O meu pai abandonou minha mãe quando eu tinha 6 meses de idade. Minha mãe, com muito amor, carinho e paciência criou-me no sofrimento da guerra de 92, lembro-me que corríamos de um lado para o outro fugindo os homens da extrema direita. 

Havia dias que minha mãe não comia, ficava fraca, sem forças, desprovida de vontade para viver, mas ainda assim carregava-me na costa.

Alguns anos mais tarde, a minha mãe estava fisicamente doente, no entanto, mandou -me a viver com sua irmã. O objectivo era que eu fosse estudar lá.
 
Aquela senhora que na verdade é minha tia, tinha recursos para colocar os meus primos todos na escola, excepto eu. Ali não doía.

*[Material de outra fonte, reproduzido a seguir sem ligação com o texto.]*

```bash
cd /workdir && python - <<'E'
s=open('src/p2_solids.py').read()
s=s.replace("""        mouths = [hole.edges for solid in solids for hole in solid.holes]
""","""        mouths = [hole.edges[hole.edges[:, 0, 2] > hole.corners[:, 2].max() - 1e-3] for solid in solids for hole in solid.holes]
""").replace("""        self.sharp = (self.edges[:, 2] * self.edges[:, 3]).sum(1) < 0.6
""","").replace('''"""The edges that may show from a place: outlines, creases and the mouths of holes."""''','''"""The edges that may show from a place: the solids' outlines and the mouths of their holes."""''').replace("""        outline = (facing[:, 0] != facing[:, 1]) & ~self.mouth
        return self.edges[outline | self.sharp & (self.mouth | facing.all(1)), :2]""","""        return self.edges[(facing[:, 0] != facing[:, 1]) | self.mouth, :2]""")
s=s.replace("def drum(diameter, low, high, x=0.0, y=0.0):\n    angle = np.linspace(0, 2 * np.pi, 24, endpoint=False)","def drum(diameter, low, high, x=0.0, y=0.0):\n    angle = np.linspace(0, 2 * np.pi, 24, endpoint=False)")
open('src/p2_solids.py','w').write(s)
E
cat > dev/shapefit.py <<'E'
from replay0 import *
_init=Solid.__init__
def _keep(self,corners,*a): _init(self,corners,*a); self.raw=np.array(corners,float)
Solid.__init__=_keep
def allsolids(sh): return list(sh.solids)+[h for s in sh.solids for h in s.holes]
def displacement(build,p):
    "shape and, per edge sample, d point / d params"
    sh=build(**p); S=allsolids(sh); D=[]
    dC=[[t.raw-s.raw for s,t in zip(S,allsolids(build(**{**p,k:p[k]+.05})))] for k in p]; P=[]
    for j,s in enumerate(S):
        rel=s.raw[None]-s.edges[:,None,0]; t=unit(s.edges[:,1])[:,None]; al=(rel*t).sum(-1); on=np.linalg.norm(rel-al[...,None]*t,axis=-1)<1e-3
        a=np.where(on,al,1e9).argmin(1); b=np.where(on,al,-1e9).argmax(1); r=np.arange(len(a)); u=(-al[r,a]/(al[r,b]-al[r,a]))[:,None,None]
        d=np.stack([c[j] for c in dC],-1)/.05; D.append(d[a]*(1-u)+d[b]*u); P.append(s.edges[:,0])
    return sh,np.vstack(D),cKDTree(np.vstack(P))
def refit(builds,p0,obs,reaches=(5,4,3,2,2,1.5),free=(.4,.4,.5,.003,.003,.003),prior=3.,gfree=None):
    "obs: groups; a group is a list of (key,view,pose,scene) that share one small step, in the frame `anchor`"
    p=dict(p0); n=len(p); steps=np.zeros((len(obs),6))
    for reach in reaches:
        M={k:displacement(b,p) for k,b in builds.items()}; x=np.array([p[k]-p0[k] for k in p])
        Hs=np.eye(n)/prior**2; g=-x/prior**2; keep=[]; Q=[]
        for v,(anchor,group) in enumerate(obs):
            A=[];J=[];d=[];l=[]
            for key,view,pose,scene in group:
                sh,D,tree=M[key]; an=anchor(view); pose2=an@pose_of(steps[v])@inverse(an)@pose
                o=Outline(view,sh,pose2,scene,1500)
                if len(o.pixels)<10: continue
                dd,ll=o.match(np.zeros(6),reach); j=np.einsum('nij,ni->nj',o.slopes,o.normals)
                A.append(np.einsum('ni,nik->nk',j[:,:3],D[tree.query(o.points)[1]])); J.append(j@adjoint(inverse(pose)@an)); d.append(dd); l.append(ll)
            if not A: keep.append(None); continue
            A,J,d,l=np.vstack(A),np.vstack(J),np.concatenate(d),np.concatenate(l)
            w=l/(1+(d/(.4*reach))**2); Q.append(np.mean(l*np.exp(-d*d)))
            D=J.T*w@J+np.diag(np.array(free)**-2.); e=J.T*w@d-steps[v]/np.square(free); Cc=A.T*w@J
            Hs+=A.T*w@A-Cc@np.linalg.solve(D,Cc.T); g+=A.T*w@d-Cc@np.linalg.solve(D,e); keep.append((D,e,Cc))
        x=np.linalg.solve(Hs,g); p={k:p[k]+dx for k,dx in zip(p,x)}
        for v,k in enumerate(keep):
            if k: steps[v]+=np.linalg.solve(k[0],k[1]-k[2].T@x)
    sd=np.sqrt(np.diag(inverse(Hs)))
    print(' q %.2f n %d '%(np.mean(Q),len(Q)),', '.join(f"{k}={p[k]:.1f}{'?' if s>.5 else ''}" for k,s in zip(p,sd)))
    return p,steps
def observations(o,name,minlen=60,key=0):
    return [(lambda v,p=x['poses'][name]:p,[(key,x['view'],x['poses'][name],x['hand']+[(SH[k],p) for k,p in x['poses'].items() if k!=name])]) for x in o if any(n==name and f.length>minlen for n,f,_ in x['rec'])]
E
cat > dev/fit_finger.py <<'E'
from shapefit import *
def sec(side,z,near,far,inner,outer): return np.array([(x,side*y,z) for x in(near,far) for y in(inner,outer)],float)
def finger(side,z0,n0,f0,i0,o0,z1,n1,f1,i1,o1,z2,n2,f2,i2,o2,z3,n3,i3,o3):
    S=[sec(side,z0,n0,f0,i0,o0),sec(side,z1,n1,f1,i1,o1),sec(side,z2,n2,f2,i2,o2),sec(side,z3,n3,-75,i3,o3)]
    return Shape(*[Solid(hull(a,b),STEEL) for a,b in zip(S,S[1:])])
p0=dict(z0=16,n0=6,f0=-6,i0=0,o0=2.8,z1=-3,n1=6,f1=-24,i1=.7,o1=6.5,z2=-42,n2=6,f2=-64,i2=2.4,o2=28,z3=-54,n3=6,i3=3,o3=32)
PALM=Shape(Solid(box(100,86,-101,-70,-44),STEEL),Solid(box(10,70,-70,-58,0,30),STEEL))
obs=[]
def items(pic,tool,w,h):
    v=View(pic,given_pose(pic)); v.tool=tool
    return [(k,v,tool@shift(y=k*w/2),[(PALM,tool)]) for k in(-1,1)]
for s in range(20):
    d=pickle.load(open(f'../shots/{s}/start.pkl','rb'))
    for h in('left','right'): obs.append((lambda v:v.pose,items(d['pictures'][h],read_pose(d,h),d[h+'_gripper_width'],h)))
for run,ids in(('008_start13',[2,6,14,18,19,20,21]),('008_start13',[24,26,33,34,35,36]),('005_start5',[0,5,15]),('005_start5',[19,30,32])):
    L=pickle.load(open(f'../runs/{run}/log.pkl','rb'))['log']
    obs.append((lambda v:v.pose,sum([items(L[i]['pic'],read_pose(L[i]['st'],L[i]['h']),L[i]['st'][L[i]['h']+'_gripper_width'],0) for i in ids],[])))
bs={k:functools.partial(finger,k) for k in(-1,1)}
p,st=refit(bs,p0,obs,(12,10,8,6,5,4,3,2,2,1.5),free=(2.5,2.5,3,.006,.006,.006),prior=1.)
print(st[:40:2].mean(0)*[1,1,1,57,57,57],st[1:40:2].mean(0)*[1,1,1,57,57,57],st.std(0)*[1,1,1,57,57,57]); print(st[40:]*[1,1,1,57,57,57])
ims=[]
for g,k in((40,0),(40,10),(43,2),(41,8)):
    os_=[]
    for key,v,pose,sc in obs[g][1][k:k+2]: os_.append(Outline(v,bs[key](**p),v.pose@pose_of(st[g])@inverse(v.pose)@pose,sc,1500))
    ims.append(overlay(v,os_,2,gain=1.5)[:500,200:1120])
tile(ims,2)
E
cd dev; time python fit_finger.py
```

Aquilo rompia as minhas esperanças de ser alguém na sociedade.

Quando o assunto era cozinhar, lavar, vender hortaliças na nossa bancada na rua, acarretar água, entre outros serviços, era eu o candidato ao cargo. Estevi farto, não por ser o candidato digno de fazer tudo aquilo, mas por não me derem a chance de ir a escola.
Então comecei a lamentar.
Onde estão os meus pais.
Quem é o meu pai?
E porquê que ele nunca vem ver-me?
Lixa-se a resposta.

Eu precisava pirar-me daquela família, senão teria rumo inseguro nem certo. 
Certa manhã, no silêncio do frio, levantei calmamente, sem barulhos. Abri o portão e comecei a correr, mas a bom correr, para que nunca mais fosse avistado. Saí apenas com as roupas no corpo.

Corri com todas as forças que disponha. Cheguei em um sítio aonde só havia meninos a lavarem carros, motas, uns fumavam, outros bebiam. Pausei um instante.
Procurei ver o mais letrado para manter um papo.
-Oi amigo!

-Qual é o dikulo papoite!
(hein caraca, meu subconsciente alertou-me a manter a calma, mas como ? Estou na rua)
-Como vocês conseguem?
O indivíduo que achei mais letrado, olhou -me bem, mas a bom olhar e sei lá porquê, me ignorou.

Entendi que era perigoso permanecer ali. Então decidi avançar. 
Caminhei desnorteadamente, sem rumo, sem orientação, sem comida, sem água, sem esperança, sem motivação sem objectivo.

O estômago não perdoa, comecei a sentir dores, muita dor no estômago, era fome. Agora onde comer? O meu juízo ficou verde, era preciso pensar a multiplicar para se satisfazer.
Quem sem forças, sem vontade, não tinha nem forças para caminhar. 
Assim deitado, apreciando uma formiga passar vi ela a apanhar uma partícula de um cisco de pão e foi levar, sei lá aonde, mas levou.

Parado eu não conseguiria absolutamente nada, consegui motivação, então arregacei as mangas. Comecei a caminhar. Vi um jovem a colocar alguns rescaldos alimentícios no contentor. Escondi-me numa parede ao lado, assim que ele saia eu ia para lá em passos lentos, como se tivesse unicamente a passar. Já no contentor, coloquei a mão para tirar alguma coisa que se coma, e atrás de mim ouvi barulhos de mulheres. Recuei, fingi que não queria absurdamente nada. Uma das moças olhou -me pesarosamente. Fiquei extremamente envergonhado e fui novamente sentar. Pensei em voltar para a casa da minha suposta tia, mas fiz uma retrospectiva de tudo que vivi lá, um nem em sonhos em voltaria. Mas eu precisava fazer alguma coisa para sobreviver. Então, continue a pensar. Lembrei -me dos jovens que lavavam carros. Então, está é a missão, lavar carros.
Mas o meu pai, onde será que está?
Ele se importa mesmo?
Pensa mesmo em mim?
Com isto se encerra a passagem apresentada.